После того как подняли кубки с фалернским вином, разговоры оживились. Судачили, как и многие горожане, о гонениях на христиан. И о том, что Антиохия вдруг оказалась в самом центре этих гонений.
– Да не вдруг, – запальчиво горланил некий юноша в голубой тунике и с двумя медными браслетами на запястьях, – а при вашем попустительстве и попустительстве предков ваших заселили они наш прекрасный город. Кто, по-вашему, терпел этого Савла и Варнаву, и Симеона Нигера, и Манаила? Не ваша ли родня? Гнали их иудеи. Синедрион иудейский постановил умертвить. Так вы приютили. Нечего теперь жаловаться!
– Слышал, появились целые христианские полисы, – вторил ему другой, с копной рыжих волос и пронзительно-голубыми глазами. – Не распинать же всех? Крестов не хватит!
– А я их понимаю, – вмешалась белокурая девушка с упрямым ртом. – Разве вправе мы преследовать людей только за то, что они верят в другого бога? И, кроме того, не кажется ли вам, что вера их сильнее нашей, ежели без страха идут за нее на смерть. Они с радостью умирают за своего Христа. А вы готовы умереть за Аполлона?
– Не гневи богов, Корнелия, – прервал ее Аглаид, – христиане – угроза империи. Если они чтут какого-то иудея Христа, если только ради него готовы идти на смерть, то они никогда не сделают это ради римского императора. И не до́лжно ли глубоко сожалеть… о том, что дерзко восстают против богов люди жалкой, запрещенной, презренной секты, которые набирают в свое нечестивое общество последователей из самой народной грязи… Они называют друг друга без разбора братьями и сестрами для того, чтоб обыкновенное любодеяние чрез посредство священного имени сделать кровосмешением…
– И поклоняются ослиной башке, – крикнул кто-то.
– И приносят в жертву младенцев, – крикнул другой.
– А что думает о них странник? – спросил Аглаид, оборачиваясь к Киприану.
За время долгого своего путешествия тот встречал множество христиан, но самую первую встречу с беглым рабом Феликсом, его тайную молитву в убогом закуте и явленное там чудо помнил ясно, словно одним лишь воспоминанием этим прикасался к чистому источнику благодати. Уже в Мемфисе он усердно изучал апологии Юстина, зачарованный его понятиями ἀγέννητος, ἄρρητος, ἄτρεπτος и ἀΐδιος[59]. Но более того ошеломлен его стойкостью на суде, приговорившем этого выдающегося философа и апологета, а заодно и нескольких его последователей к смерти. «Я преподавал много философий, – смиренно отвечал он судьям. – Сейчас у меня одна. Это философия Христа».

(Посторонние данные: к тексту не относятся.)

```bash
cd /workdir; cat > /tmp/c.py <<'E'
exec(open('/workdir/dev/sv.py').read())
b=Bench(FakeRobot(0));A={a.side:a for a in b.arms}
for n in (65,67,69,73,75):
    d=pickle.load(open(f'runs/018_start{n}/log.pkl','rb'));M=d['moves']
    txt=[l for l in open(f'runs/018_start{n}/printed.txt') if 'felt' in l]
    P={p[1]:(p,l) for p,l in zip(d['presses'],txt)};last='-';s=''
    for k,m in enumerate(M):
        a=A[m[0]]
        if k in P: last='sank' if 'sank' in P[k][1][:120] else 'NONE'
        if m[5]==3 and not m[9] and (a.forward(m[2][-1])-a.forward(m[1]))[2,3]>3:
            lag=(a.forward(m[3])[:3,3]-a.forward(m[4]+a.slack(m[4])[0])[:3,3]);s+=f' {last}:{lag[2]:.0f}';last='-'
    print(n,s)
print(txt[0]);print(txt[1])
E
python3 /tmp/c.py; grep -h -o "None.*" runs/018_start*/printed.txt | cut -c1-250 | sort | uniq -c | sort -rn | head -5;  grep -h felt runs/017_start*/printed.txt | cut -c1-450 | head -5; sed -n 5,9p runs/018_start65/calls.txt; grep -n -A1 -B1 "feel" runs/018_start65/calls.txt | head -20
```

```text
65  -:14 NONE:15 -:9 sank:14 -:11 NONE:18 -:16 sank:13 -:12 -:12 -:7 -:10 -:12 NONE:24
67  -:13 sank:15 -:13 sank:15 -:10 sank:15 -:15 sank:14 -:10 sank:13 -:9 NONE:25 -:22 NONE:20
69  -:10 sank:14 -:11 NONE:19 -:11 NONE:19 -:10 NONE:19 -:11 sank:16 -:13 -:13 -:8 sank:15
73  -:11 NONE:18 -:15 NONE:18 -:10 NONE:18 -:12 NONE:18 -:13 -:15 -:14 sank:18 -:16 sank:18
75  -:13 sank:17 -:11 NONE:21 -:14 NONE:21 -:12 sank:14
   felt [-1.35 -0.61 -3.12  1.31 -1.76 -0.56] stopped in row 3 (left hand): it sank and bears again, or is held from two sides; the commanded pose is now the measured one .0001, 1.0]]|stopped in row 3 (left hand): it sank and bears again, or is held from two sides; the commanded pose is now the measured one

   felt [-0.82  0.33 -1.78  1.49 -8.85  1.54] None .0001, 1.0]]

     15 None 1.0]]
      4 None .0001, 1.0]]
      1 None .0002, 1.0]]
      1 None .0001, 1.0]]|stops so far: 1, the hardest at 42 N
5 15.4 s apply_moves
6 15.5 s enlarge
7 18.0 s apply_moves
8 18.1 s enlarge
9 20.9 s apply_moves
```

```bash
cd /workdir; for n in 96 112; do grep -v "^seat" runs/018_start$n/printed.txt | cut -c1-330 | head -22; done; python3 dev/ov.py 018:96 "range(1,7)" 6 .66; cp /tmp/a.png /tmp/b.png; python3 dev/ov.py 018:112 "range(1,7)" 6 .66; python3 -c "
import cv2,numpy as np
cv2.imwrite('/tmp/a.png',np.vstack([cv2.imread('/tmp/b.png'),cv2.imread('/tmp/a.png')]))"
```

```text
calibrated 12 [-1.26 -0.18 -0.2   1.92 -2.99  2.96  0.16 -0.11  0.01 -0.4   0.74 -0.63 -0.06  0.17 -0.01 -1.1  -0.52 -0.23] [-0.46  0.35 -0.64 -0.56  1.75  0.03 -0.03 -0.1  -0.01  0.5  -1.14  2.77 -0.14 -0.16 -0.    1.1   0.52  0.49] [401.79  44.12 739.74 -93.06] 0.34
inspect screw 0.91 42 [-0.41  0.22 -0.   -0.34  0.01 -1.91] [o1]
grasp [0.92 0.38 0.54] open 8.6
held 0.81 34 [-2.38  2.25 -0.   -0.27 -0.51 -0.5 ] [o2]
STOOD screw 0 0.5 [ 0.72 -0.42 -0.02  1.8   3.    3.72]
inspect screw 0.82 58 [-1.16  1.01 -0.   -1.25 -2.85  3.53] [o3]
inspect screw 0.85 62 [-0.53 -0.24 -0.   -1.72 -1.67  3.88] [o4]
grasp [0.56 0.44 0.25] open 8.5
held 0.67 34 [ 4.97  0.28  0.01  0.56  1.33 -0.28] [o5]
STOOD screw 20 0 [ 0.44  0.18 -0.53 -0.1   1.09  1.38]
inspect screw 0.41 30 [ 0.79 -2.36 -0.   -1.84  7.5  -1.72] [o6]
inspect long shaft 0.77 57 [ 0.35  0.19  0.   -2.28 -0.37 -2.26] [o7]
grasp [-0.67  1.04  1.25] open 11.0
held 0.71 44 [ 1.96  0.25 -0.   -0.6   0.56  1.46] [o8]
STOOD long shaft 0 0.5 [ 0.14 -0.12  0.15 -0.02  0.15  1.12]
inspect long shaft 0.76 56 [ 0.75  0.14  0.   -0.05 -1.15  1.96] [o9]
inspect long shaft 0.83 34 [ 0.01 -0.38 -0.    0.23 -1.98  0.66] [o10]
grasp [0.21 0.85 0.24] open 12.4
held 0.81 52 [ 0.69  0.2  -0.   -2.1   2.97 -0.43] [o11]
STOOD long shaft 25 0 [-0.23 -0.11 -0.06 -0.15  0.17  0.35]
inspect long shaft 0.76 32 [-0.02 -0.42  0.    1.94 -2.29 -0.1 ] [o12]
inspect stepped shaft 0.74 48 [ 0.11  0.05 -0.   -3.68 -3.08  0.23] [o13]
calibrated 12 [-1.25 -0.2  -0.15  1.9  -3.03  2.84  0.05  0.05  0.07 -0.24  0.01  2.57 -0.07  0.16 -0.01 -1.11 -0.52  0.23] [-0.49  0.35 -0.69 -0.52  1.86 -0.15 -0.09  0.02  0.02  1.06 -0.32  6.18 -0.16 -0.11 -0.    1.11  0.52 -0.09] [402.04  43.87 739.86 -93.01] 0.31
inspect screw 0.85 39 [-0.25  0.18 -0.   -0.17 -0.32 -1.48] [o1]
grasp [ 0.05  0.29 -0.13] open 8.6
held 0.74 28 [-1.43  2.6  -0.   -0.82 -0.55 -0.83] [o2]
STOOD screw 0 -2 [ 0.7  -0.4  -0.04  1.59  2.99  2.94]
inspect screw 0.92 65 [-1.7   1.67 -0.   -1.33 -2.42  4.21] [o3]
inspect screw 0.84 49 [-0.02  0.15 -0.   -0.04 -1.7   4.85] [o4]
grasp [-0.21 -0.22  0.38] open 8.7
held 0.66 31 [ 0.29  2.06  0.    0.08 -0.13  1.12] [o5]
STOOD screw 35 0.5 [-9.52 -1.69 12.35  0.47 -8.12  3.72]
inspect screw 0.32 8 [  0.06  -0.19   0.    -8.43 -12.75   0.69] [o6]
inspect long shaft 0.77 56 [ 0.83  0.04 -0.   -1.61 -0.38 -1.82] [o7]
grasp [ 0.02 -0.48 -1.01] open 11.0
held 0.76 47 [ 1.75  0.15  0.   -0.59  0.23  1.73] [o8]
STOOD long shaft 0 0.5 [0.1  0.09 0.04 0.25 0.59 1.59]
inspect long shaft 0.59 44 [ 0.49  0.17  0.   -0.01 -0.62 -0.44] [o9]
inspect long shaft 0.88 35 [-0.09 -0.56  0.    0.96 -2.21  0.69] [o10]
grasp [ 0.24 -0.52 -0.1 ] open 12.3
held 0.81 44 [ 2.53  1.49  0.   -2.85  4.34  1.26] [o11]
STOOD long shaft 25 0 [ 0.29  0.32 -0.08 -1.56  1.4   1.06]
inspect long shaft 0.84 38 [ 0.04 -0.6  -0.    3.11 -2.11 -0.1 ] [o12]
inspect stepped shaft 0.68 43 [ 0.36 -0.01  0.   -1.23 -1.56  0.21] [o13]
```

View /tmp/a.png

Киприан восхищался виртуозной полемикой с гностиками лионского епископа Иринея, обосновавшего неделимость Святой Троицы и, собственно, саму сущность совершенного человека, который и сам «состоит из трех – плоти, души и духа, из коих один, то есть дух, спасает и образует; другая, то есть плоть, соединяется и образуется, а средняя между этими двумя, то есть душа, иногда, когда следует духу, возвышается им, иногда же, угождая плоти, ниспадает в земные похотения. Итак, все не имеющие того, что спасает и образует жизнь, естественно будут и назовутся плотью и кровью, потому что не имеют в себе Духа Божия».